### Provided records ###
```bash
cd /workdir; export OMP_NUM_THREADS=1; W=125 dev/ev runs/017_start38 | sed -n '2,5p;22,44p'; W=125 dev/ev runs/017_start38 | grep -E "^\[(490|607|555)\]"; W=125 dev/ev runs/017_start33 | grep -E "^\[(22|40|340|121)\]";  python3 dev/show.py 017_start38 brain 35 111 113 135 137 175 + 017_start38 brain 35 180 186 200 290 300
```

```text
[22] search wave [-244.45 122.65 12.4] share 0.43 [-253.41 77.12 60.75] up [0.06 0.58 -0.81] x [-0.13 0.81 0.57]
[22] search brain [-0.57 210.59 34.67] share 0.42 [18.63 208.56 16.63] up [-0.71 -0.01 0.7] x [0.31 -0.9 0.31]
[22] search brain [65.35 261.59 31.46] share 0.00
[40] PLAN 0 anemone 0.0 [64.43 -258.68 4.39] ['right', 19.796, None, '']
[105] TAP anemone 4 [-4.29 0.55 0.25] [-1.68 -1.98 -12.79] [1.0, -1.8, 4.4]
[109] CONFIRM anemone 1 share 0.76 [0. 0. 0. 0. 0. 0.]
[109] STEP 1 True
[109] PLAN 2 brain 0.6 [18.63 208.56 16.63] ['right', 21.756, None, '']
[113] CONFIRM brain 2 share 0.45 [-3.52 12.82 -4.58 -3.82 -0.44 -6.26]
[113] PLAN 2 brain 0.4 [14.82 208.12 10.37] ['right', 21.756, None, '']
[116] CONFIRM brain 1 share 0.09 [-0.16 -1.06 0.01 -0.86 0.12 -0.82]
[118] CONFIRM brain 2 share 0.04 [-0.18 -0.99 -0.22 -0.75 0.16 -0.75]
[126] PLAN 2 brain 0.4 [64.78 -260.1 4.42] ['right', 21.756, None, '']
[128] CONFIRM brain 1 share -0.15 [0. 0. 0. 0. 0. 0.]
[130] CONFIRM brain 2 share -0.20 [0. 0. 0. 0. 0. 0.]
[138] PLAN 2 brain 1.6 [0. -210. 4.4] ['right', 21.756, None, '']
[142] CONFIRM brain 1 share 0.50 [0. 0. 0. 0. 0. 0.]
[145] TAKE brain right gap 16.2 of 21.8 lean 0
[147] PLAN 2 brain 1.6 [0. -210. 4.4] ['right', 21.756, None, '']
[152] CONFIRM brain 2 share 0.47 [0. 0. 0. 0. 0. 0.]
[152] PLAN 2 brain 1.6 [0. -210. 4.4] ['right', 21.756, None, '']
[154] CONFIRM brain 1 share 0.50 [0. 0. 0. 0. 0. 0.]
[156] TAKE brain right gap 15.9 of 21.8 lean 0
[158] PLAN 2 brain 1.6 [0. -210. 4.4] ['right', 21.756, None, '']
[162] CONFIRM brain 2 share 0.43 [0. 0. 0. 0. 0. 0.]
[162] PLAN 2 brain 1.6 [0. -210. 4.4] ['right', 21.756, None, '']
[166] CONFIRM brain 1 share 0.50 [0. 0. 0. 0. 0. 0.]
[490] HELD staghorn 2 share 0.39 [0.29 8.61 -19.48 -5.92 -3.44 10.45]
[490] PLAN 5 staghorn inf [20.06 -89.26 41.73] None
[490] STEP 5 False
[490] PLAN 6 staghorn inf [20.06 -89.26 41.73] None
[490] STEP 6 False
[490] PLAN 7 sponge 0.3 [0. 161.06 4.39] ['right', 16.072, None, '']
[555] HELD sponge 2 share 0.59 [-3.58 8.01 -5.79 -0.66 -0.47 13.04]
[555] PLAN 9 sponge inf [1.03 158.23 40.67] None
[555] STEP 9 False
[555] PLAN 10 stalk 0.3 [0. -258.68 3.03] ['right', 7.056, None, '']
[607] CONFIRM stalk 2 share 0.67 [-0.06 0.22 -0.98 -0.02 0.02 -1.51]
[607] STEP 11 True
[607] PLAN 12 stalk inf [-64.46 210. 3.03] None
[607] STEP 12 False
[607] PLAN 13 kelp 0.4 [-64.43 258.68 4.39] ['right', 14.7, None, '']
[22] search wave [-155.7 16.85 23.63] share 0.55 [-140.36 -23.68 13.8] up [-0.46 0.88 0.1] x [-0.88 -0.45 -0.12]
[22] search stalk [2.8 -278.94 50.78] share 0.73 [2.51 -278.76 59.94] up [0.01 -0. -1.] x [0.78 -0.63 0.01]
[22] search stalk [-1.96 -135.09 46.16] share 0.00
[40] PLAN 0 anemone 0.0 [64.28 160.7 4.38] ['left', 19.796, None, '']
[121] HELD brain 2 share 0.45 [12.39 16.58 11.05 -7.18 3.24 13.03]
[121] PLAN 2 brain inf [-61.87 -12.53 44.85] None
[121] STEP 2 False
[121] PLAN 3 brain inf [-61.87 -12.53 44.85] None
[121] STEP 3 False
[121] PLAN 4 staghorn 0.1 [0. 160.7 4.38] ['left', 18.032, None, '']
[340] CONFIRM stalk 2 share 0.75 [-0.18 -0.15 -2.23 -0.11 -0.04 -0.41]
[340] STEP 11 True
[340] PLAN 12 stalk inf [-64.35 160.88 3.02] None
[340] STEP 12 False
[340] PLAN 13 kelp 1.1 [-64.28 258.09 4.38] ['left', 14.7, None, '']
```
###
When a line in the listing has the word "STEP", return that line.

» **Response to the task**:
[109] STEP 1 True
[490] STEP 5 False
[490] STEP 6 False
[555] STEP 9 False
[607] STEP 11 True
[607] STEP 12 False
[121] STEP 2 False
[121] STEP 3 False
[340] STEP 11 True
[340] STEP 12 False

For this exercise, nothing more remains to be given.